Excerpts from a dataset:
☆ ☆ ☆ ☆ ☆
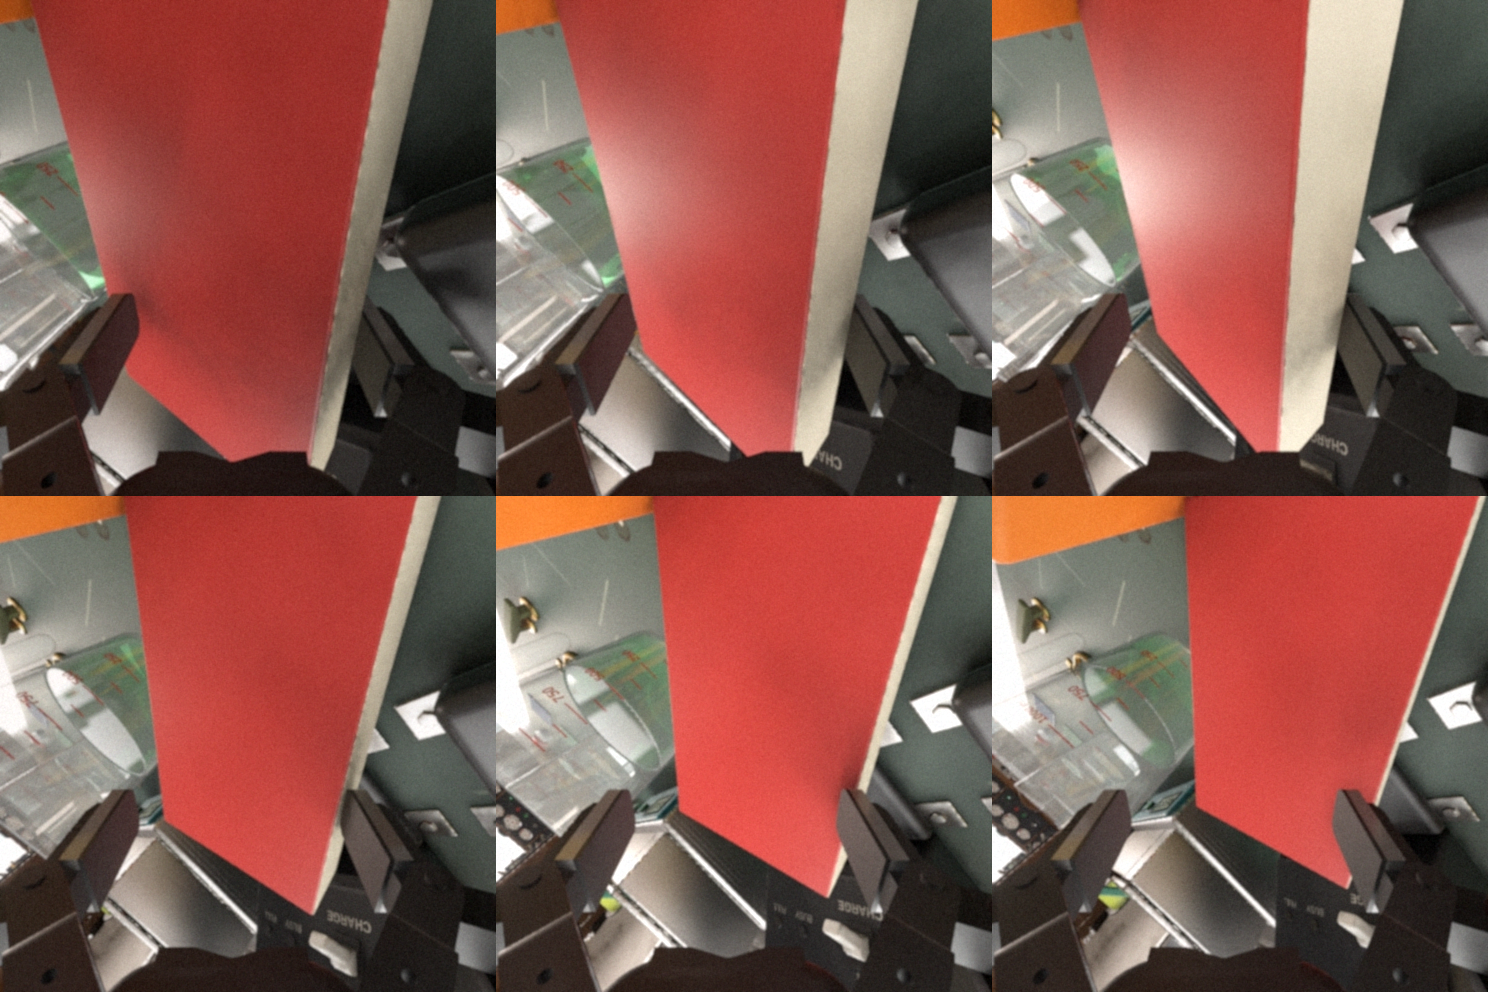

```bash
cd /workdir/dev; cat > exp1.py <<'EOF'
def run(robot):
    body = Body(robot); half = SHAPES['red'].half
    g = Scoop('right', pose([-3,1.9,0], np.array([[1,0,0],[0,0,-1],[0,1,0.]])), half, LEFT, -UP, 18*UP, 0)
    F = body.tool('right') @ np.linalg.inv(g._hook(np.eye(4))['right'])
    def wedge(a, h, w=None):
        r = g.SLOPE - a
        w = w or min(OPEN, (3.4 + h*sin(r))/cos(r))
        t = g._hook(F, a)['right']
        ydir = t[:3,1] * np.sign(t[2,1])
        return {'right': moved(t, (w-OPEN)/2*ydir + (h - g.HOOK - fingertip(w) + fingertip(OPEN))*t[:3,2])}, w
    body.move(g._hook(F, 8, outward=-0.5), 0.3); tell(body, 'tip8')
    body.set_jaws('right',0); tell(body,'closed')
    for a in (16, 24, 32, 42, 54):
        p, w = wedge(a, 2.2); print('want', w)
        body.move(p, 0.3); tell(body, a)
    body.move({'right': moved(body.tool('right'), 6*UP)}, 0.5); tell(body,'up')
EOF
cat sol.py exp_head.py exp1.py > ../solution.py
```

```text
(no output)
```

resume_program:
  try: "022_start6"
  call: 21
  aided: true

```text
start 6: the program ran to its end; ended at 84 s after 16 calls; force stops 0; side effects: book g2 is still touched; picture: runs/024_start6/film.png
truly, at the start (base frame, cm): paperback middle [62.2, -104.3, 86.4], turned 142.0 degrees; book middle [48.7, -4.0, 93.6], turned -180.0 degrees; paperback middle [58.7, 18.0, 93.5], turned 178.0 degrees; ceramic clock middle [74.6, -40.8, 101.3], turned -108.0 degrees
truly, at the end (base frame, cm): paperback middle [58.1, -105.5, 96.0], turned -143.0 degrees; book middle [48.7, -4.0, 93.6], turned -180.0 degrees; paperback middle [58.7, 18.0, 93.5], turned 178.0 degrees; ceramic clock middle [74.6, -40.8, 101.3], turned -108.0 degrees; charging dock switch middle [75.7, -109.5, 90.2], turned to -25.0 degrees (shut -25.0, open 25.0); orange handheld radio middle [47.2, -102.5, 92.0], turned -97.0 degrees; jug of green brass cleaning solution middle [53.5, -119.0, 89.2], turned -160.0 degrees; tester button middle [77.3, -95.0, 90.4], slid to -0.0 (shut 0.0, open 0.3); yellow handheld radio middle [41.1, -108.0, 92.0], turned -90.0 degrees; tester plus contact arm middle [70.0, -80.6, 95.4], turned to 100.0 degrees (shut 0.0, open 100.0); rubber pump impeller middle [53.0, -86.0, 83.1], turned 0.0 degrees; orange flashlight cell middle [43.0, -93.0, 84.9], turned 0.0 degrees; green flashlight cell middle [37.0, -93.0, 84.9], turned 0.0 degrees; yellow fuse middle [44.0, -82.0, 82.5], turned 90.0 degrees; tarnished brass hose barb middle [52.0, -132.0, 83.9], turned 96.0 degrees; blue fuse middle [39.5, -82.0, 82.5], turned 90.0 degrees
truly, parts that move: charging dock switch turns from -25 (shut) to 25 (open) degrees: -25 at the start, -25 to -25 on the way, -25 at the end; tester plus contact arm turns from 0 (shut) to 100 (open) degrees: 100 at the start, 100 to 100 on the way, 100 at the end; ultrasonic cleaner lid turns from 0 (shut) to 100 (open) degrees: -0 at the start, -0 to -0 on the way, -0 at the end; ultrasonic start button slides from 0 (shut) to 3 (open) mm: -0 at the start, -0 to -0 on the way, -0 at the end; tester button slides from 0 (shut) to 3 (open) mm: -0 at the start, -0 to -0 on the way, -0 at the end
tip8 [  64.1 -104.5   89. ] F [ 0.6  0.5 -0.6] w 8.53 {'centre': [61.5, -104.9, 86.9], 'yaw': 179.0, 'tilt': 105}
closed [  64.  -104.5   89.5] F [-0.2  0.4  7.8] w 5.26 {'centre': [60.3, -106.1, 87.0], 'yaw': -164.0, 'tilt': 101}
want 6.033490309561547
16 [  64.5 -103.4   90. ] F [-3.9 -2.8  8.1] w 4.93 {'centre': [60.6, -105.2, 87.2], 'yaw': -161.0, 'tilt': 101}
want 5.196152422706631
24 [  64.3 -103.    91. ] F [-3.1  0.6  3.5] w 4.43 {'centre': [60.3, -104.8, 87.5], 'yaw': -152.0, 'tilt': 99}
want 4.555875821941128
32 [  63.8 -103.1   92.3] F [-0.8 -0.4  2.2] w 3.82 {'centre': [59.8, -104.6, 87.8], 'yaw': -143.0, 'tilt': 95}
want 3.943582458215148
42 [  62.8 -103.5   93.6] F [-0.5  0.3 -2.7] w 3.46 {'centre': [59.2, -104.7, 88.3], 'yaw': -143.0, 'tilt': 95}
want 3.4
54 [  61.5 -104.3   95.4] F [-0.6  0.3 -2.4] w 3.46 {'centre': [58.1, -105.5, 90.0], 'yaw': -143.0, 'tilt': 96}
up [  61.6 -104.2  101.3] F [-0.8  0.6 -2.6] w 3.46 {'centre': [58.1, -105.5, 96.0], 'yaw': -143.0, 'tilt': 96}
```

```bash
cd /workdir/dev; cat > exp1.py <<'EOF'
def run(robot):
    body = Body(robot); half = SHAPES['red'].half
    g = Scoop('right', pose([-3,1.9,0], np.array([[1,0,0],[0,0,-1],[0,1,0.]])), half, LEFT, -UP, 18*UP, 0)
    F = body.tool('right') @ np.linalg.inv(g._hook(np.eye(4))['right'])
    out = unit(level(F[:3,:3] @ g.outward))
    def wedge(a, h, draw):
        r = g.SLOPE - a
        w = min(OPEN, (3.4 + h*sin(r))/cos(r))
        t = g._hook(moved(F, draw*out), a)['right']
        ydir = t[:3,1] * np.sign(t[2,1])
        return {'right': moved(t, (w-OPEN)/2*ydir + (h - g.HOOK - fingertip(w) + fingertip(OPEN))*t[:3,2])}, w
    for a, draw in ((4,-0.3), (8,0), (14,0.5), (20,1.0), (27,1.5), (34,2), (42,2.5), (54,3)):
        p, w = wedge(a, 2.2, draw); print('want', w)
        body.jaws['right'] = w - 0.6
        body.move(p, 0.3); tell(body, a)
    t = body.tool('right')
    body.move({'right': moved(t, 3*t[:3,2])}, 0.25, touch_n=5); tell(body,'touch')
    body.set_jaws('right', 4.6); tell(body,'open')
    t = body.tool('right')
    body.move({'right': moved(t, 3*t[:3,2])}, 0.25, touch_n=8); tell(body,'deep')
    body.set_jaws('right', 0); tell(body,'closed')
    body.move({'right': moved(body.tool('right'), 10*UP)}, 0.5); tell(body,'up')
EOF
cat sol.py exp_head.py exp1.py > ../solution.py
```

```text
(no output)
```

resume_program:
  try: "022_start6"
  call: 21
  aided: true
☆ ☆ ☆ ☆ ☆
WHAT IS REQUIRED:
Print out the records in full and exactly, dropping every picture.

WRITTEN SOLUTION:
```bash
cd /workdir/dev; cat > exp1.py <<'EOF'
def run(robot):
    body = Body(robot); half = SHAPES['red'].half
    g = Scoop('right', pose([-3,1.9,0], np.array([[1,0,0],[0,0,-1],[0,1,0.]])), half, LEFT, -UP, 18*UP, 0)
    F = body.tool('right') @ np.linalg.inv(g._hook(np.eye(4))['right'])
    def wedge(a, h, w=None):
        r = g.SLOPE - a
        w = w or min(OPEN, (3.4 + h*sin(r))/cos(r))
        t = g._hook(F, a)['right']
        ydir = t[:3,1] * np.sign(t[2,1])
        return {'right': moved(t, (w-OPEN)/2*ydir + (h - g.HOOK - fingertip(w) + fingertip(OPEN))*t[:3,2])}, w
    body.move(g._hook(F, 8, outward=-0.5), 0.3); tell(body, 'tip8')
    body.set_jaws('right',0); tell(body,'closed')
    for a in (16, 24, 32, 42, 54):
        p, w = wedge(a, 2.2); print('want', w)
        body.move(p, 0.3); tell(body, a)
    body.move({'right': moved(body.tool('right'), 6*UP)}, 0.5); tell(body,'up')
EOF
cat sol.py exp_head.py exp1.py > ../solution.py
```

```text
(no output)
```

resume_program:
  try: "022_start6"
  call: 21
  aided: true

```text
start 6: the program ran to its end; ended at 84 s after 16 calls; force stops 0; side effects: book g2 is still touched; picture: runs/024_start6/film.png
truly, at the start (base frame, cm): paperback middle [62.2, -104.3, 86.4], turned 142.0 degrees; book middle [48.7, -4.0, 93.6], turned -180.0 degrees; paperback middle [58.7, 18.0, 93.5], turned 178.0 degrees; ceramic clock middle [74.6, -40.8, 101.3], turned -108.0 degrees
truly, at the end (base frame, cm): paperback middle [58.1, -105.5, 96.0], turned -143.0 degrees; book middle [48.7, -4.0, 93.6], turned -180.0 degrees; paperback middle [58.7, 18.0, 93.5], turned 178.0 degrees; ceramic clock middle [74.6, -40.8, 101.3], turned -108.0 degrees; charging dock switch middle [75.7, -109.5, 90.2], turned to -25.0 degrees (shut -25.0, open 25.0); orange handheld radio middle [47.2, -102.5, 92.0], turned -97.0 degrees; jug of green brass cleaning solution middle [53.5, -119.0, 89.2], turned -160.0 degrees; tester button middle [77.3, -95.0, 90.4], slid to -0.0 (shut 0.0, open 0.3); yellow handheld radio middle [41.1, -108.0, 92.0], turned -90.0 degrees; tester plus contact arm middle [70.0, -80.6, 95.4], turned to 100.0 degrees (shut 0.0, open 100.0); rubber pump impeller middle [53.0, -86.0, 83.1], turned 0.0 degrees; orange flashlight cell middle [43.0, -93.0, 84.9], turned 0.0 degrees; green flashlight cell middle [37.0, -93.0, 84.9], turned 0.0 degrees; yellow fuse middle [44.0, -82.0, 82.5], turned 90.0 degrees; tarnished brass hose barb middle [52.0, -132.0, 83.9], turned 96.0 degrees; blue fuse middle [39.5, -82.0, 82.5], turned 90.0 degrees
truly, parts that move: charging dock switch turns from -25 (shut) to 25 (open) degrees: -25 at the start, -25 to -25 on the way, -25 at the end; tester plus contact arm turns from 0 (shut) to 100 (open) degrees: 100 at the start, 100 to 100 on the way, 100 at the end; ultrasonic cleaner lid turns from 0 (shut) to 100 (open) degrees: -0 at the start, -0 to -0 on the way, -0 at the end; ultrasonic start button slides from 0 (shut) to 3 (open) mm: -0 at the start, -0 to -0 on the way, -0 at the end; tester button slides from 0 (shut) to 3 (open) mm: -0 at the start, -0 to -0 on the way, -0 at the end
tip8 [  64.1 -104.5   89. ] F [ 0.6  0.5 -0.6] w 8.53 {'centre': [61.5, -104.9, 86.9], 'yaw': 179.0, 'tilt': 105}
closed [  64.  -104.5   89.5] F [-0.2  0.4  7.8] w 5.26 {'centre': [60.3, -106.1, 87.0], 'yaw': -164.0, 'tilt': 101}
want 6.033490309561547
16 [  64.5 -103.4   90. ] F [-3.9 -2.8  8.1] w 4.93 {'centre': [60.6, -105.2, 87.2], 'yaw': -161.0, 'tilt': 101}
want 5.196152422706631
24 [  64.3 -103.    91. ] F [-3.1  0.6  3.5] w 4.43 {'centre': [60.3, -104.8, 87.5], 'yaw': -152.0, 'tilt': 99}
want 4.555875821941128
32 [  63.8 -103.1   92.3] F [-0.8 -0.4  2.2] w 3.82 {'centre': [59.8, -104.6, 87.8], 'yaw': -143.0, 'tilt': 95}
want 3.943582458215148
42 [  62.8 -103.5   93.6] F [-0.5  0.3 -2.7] w 3.46 {'centre': [59.2, -104.7, 88.3], 'yaw': -143.0, 'tilt': 95}
want 3.4
54 [  61.5 -104.3   95.4] F [-0.6  0.3 -2.4] w 3.46 {'centre': [58.1, -105.5, 90.0], 'yaw': -143.0, 'tilt': 96}
up [  61.6 -104.2  101.3] F [-0.8  0.6 -2.6] w 3.46 {'centre': [58.1, -105.5, 96.0], 'yaw': -143.0, 'tilt': 96}
```

```bash
cd /workdir/dev; cat > exp1.py <<'EOF'
def run(robot):
    body = Body(robot); half = SHAPES['red'].half
    g = Scoop('right', pose([-3,1.9,0], np.array([[1,0,0],[0,0,-1],[0,1,0.]])), half, LEFT, -UP, 18*UP, 0)
    F = body.tool('right') @ np.linalg.inv(g._hook(np.eye(4))['right'])
    out = unit(level(F[:3,:3] @ g.outward))
    def wedge(a, h, draw):
        r = g.SLOPE - a
        w = min(OPEN, (3.4 + h*sin(r))/cos(r))
        t = g._hook(moved(F, draw*out), a)['right']
        ydir = t[:3,1] * np.sign(t[2,1])
        return {'right': moved(t, (w-OPEN)/2*ydir + (h - g.HOOK - fingertip(w) + fingertip(OPEN))*t[:3,2])}, w
    for a, draw in ((4,-0.3), (8,0), (14,0.5), (20,1.0), (27,1.5), (34,2), (42,2.5), (54,3)):
        p, w = wedge(a, 2.2, draw); print('want', w)
        body.jaws['right'] = w - 0.6
        body.move(p, 0.3); tell(body, a)
    t = body.tool('right')
    body.move({'right': moved(t, 3*t[:3,2])}, 0.25, touch_n=5); tell(body,'touch')
    body.set_jaws('right', 4.6); tell(body,'open')
    t = body.tool('right')
    body.move({'right': moved(t, 3*t[:3,2])}, 0.25, touch_n=8); tell(body,'deep')
    body.set_jaws('right', 0); tell(body,'closed')
    body.move({'right': moved(body.tool('right'), 10*UP)}, 0.5); tell(body,'up')
EOF
cat sol.py exp_head.py exp1.py > ../solution.py
```

```text
(no output)
```

resume_program:
  try: "022_start6"
  call: 21
  aided: true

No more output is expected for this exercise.